Having been one of the more "provincial" spectators she describes in her book, Regarding the Pain of Others appears to provide an excellent source to discover particularly powerful photographs, at least as commended by Ms. Sontag who has been seriously contemplating the "war image" in all its manifestations for at least two decades. It would have been helpful for the book to have included some of the examples she describes. (This is Art History without the art.) There are times, too, when she seems to forget that suffering is not a stranger in the so-called developed, modern world. The haunting images, captured by photographers on 9/11, of men and women jumping to certain death from the upper floors of the World Trade Center to avoid consumption in the inferno that it had become, will forever retain the sad distinction of being among this century's first "representations" of the continuing horror of suffering in war.

Rating: 3
Summary: Interesting points, but what is her "argument"?
Comment: In my experience, a non-fiction book on history, sociology or politics generally does one of two things.

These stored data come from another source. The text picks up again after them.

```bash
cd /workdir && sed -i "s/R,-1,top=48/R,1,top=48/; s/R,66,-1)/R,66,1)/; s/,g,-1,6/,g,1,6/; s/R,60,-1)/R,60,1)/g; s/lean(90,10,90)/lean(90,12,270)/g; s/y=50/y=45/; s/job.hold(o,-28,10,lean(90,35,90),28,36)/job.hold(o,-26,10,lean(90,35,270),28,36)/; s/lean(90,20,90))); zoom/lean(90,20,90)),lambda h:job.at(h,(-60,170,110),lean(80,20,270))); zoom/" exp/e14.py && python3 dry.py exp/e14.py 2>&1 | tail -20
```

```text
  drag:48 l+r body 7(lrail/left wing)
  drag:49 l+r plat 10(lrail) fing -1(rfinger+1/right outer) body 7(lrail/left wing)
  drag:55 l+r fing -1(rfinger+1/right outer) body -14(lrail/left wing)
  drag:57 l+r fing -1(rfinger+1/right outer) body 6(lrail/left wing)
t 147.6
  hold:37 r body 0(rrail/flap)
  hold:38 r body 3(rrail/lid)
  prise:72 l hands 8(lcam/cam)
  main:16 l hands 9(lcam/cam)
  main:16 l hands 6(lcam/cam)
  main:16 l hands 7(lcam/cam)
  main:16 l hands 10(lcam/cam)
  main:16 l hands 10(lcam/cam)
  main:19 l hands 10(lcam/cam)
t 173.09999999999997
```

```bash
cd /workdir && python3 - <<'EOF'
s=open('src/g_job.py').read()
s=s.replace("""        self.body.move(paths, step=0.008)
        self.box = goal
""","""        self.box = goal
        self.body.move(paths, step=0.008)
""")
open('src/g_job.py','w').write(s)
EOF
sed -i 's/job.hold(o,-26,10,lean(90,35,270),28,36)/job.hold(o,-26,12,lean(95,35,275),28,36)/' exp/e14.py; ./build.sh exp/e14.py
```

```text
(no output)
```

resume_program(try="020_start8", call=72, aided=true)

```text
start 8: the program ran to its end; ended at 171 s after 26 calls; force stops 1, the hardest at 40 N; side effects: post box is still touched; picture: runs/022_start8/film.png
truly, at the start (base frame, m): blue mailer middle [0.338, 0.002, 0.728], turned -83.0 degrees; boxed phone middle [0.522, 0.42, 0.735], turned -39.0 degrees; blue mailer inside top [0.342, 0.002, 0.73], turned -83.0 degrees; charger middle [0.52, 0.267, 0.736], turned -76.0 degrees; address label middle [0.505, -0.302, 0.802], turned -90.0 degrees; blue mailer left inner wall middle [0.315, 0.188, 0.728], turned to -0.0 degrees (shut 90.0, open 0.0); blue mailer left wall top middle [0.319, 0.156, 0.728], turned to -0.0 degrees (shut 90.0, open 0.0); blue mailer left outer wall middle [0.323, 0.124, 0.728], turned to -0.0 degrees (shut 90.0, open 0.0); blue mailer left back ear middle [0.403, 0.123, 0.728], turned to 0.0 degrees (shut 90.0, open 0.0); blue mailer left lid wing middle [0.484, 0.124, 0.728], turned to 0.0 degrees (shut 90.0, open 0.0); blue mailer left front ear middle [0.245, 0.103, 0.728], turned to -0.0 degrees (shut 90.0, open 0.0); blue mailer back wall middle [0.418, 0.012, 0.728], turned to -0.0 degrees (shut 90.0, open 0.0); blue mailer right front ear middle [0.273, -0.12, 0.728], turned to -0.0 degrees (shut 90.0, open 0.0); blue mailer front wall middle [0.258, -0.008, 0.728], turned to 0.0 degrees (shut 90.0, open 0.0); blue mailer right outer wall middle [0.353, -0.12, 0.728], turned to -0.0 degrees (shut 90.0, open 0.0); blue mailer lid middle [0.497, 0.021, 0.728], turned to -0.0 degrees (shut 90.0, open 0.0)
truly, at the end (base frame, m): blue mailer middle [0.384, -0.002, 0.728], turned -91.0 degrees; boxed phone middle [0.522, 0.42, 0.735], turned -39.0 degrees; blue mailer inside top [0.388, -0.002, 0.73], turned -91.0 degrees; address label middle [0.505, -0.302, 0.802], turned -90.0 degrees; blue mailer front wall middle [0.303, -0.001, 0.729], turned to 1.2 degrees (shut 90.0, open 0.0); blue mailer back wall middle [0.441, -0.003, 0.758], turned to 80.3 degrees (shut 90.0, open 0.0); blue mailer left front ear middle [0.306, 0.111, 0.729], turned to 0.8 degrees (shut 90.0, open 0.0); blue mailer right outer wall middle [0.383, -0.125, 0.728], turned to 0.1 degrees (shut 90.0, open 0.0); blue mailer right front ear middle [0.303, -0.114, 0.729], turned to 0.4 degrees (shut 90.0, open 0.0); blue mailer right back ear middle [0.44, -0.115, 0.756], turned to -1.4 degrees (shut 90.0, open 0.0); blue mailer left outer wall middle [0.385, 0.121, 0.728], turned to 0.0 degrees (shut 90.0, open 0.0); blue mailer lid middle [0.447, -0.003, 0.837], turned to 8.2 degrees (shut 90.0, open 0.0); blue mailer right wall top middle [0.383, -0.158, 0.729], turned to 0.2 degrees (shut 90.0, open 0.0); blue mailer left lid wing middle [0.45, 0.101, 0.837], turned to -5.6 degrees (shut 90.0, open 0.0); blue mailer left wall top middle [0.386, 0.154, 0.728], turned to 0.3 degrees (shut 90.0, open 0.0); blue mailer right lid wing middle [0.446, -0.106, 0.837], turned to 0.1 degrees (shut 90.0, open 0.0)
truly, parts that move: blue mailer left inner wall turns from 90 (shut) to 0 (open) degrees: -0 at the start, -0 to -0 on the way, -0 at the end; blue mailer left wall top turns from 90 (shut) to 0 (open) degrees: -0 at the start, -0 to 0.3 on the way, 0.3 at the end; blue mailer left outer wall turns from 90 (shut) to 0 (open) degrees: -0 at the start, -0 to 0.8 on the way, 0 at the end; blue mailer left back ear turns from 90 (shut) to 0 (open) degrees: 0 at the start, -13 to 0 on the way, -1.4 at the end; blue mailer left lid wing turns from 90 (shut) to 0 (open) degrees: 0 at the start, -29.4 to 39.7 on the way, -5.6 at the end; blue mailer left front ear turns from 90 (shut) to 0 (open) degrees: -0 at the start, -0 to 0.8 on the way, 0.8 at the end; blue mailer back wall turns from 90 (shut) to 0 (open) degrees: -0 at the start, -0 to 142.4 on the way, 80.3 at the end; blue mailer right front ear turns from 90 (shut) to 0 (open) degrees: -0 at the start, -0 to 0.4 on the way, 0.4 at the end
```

It reports and/or it opines. However, it seemed to me that this little essay, though making a number of interesting observations about war and photography, did neither. Indeed, virtually the whole time, I kept waiting for her ultimate opinion on the issue to come out. By the end, I never saw it. And yet, in the very first sentence of her acknowledgments (and elsewhere therein), she refers to "the argument of this book." Even after reading the laudatory reviews of this book, I couldn't tell what others perceived the "argument" to be either. I am assuming that her "argument" has something to do with the effect that photography has on war. For example if I had to guess (and if it turns out that I am totally off base, it wouldn't shock me), it may be that too many photos of the suffering of others may numb the senses to it and thus should be discouraged. Or maybe, she is making the exact opposite "argument"--that we don't see enough such photos and thus people can't really appreciate how horrible war is. In addition, whatever her argument, is she suggesting that we as a people do something different than what we do now, or is she simply offering neutral observations on the way of the world as it exists now? I have no doubt that others smarter than I could answer all of these questions, but I would have appreciated a little synopsis of her self-described "argument" so I knew what it was.